The judge to his left — a veteran producer named Marcus who had mixed albums I had grown up listening to — turned and looked at Kian with an expression that was almost impressed by its own confusion. The judge to Kian's right said nothing but wrote something on her notepad.

I thanked the panel. I walked off stage. In the wings, I stood for exactly ten seconds with my eyes closed, and then I went to find water.

He did it again in episode three. *Breath support inconsistent in the final chorus.* Marcus actually laughed — not meanly, just the involuntary laugh of a man who could not locate the problem being described. The audience murmured. The clip of Kian's face when he hit the buzzer — jaw tight, eyes forward, the particular blankness of a man performing certainty — started circulating on social media before the episode finished airing.

I watched it on my phone in the parking lot afterward.

I looked fine in it. That was the thing. I looked like someone who had heard worse and kept moving, because I had, and I had.

---

Episode four was live.

Twelve million viewers. I knew the number because Myles had told me that morning, not to pressure me but because he thought I should know the size of the room I was walking into. That was how he operated — full information, no cushioning, complete trust that I could handle it.

I performed first. I will not describe it here because the performance was not the story of that episode. The story of that episode was what happened at the judges' table afterward.

Kian opened his mouth to speak. He had his notepad in front of him and his pen in his hand and the particular composure of a man who has decided in advance what he is going to say.

Myles got there first.

He didn't raise his voice. That was the thing that made the clip go viral within the hour — he never raised his voice. He sat in his chair with his elbows on the table and he took Kian's critique from episode two and episode three and he dismantled both of them, point by point, in the conversational tone of someone explaining something to a person who is capable of understanding it if they choose to. He cited timestamps. He cited the audio mix. He cited Marcus, who nodded once without being asked.

'If there's a technical inconsistency in that performance,' Myles said, 'I'd genuinely like someone to show me where it is. Because I've been doing this for twelve years and I can't find it.'

The room was very quiet.

Kian's pen was still in his hand. He set it down on the notepad. His jaw was tight. His face gave nothing away, which was its own kind of answer.

The audience started clapping before the segment was over.

---

The post-episode press line was short — four reporters, two cameras, the standard questions. I had done enough of these by now to know the rhythm.

The third reporter was the one who asked it.

'Paisley, how does it feel to be caught between two powerful men like this? Wagner on the panel, Thompson as your mentor — does that dynamic affect your focus?'

I looked at the camera. Not at the reporter — at the lens, the way Gwen had taught me, the way I had practiced until it stopped feeling like a confrontation.

'I'm here to work,' I said. 'That's all.'

The reporter waited for more.

There wasn't more. That was the whole answer.

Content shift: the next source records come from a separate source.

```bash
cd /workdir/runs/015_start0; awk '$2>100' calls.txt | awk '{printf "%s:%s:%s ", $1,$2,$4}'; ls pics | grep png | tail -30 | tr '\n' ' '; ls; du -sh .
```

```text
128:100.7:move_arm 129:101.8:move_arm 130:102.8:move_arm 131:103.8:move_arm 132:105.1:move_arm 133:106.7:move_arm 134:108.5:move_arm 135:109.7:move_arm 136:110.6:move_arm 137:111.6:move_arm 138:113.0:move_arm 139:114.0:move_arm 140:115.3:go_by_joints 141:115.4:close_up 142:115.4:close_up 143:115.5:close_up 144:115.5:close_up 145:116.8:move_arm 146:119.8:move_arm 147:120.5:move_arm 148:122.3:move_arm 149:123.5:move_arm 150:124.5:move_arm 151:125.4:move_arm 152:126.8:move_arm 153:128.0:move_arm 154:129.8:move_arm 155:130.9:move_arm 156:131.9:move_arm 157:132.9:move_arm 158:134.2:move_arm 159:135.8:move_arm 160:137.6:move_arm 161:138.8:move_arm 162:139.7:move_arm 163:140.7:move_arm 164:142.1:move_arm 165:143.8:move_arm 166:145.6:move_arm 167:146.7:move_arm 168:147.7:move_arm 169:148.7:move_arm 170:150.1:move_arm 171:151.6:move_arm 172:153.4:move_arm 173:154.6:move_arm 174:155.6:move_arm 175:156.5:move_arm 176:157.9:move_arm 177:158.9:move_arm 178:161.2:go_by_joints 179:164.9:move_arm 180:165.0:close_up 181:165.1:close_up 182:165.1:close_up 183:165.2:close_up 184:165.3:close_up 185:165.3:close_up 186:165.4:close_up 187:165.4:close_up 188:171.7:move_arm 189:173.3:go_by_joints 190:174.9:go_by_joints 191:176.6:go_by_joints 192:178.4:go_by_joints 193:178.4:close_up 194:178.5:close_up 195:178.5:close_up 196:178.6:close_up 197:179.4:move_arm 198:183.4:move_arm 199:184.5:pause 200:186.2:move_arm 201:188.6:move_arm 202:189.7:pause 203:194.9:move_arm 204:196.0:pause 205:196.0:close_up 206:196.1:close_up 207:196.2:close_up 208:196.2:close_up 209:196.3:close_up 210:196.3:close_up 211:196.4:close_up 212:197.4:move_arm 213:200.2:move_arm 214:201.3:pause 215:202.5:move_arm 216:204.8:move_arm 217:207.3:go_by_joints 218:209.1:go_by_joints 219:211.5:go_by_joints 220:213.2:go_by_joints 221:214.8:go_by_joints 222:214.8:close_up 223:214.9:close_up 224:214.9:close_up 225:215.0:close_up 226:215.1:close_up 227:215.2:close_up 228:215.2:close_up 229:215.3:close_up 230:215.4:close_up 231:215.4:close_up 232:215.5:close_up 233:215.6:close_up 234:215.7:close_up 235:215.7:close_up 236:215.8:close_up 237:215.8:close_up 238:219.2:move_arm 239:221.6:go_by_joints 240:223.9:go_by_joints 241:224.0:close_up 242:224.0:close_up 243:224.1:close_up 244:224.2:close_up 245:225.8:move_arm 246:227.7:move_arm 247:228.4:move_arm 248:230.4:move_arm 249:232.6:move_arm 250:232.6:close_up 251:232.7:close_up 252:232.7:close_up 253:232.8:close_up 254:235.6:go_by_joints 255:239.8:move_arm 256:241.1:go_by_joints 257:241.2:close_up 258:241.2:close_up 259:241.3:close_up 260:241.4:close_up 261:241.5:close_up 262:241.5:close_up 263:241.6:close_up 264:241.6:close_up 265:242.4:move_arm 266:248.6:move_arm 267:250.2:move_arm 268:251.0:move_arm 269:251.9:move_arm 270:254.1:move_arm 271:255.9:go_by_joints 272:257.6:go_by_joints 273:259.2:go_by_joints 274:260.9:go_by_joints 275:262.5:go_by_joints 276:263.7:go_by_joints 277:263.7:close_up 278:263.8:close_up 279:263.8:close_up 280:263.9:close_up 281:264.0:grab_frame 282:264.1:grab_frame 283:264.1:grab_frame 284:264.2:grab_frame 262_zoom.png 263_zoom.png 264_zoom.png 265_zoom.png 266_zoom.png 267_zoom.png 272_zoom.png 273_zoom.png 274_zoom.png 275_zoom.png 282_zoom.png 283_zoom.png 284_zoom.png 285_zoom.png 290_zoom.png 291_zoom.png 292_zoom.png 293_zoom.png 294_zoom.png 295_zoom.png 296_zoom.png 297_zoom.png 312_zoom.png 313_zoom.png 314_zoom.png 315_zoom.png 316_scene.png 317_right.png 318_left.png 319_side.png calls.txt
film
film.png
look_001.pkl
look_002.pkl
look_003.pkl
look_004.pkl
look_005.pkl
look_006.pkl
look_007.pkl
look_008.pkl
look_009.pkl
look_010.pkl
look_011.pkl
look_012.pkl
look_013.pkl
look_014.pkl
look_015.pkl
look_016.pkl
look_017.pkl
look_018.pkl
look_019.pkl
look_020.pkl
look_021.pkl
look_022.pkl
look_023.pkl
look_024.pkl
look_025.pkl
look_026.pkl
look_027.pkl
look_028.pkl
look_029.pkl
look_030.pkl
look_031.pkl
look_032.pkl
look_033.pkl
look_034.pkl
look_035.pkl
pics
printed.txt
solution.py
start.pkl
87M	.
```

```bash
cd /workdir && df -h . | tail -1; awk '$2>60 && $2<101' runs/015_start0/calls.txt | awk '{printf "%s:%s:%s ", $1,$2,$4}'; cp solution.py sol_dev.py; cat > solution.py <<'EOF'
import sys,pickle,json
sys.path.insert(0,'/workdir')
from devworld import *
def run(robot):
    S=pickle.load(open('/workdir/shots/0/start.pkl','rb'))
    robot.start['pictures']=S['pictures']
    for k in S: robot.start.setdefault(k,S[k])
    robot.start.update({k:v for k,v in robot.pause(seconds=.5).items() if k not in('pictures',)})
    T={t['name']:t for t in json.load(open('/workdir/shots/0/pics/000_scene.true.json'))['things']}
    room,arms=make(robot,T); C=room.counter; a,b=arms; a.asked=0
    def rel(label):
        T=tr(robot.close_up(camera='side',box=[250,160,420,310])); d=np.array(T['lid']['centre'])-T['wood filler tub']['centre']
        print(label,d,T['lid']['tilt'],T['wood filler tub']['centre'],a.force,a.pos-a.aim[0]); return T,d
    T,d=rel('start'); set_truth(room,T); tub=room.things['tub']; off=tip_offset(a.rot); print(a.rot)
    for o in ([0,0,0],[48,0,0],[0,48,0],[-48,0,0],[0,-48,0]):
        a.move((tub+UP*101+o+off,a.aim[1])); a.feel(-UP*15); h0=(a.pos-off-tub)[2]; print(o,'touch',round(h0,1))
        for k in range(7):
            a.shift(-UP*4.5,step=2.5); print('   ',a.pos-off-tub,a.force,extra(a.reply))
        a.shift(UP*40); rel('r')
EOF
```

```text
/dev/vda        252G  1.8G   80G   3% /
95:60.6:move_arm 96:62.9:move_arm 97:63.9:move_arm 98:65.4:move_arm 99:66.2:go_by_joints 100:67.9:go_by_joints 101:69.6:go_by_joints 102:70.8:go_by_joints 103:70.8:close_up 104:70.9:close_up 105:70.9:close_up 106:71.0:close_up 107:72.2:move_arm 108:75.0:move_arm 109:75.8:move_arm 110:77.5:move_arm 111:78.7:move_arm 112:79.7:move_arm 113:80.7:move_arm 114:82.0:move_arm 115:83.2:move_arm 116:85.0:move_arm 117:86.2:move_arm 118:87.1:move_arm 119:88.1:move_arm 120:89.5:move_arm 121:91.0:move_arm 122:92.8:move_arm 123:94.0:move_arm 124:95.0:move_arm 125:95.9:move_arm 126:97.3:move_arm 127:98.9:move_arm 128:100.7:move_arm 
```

I found out later the clip hit two million views before midnight. My follower count tripled by morning. The comments were full of people who had, until that week, known me only as a footnote in someone else's story — *Wagner's contractual wife, the one he left at the engagement party* — and were now, for the first time, looking directly at me.

I was in the Silver Lake studio at eleven PM when Myles texted: *They're talking about you. Not him. You.*

I read it. I put my phone face-down on the floor.

Then I ran the song again from the top.

I had seventy-eight million dollars left to earn, and the room was finally paying attention.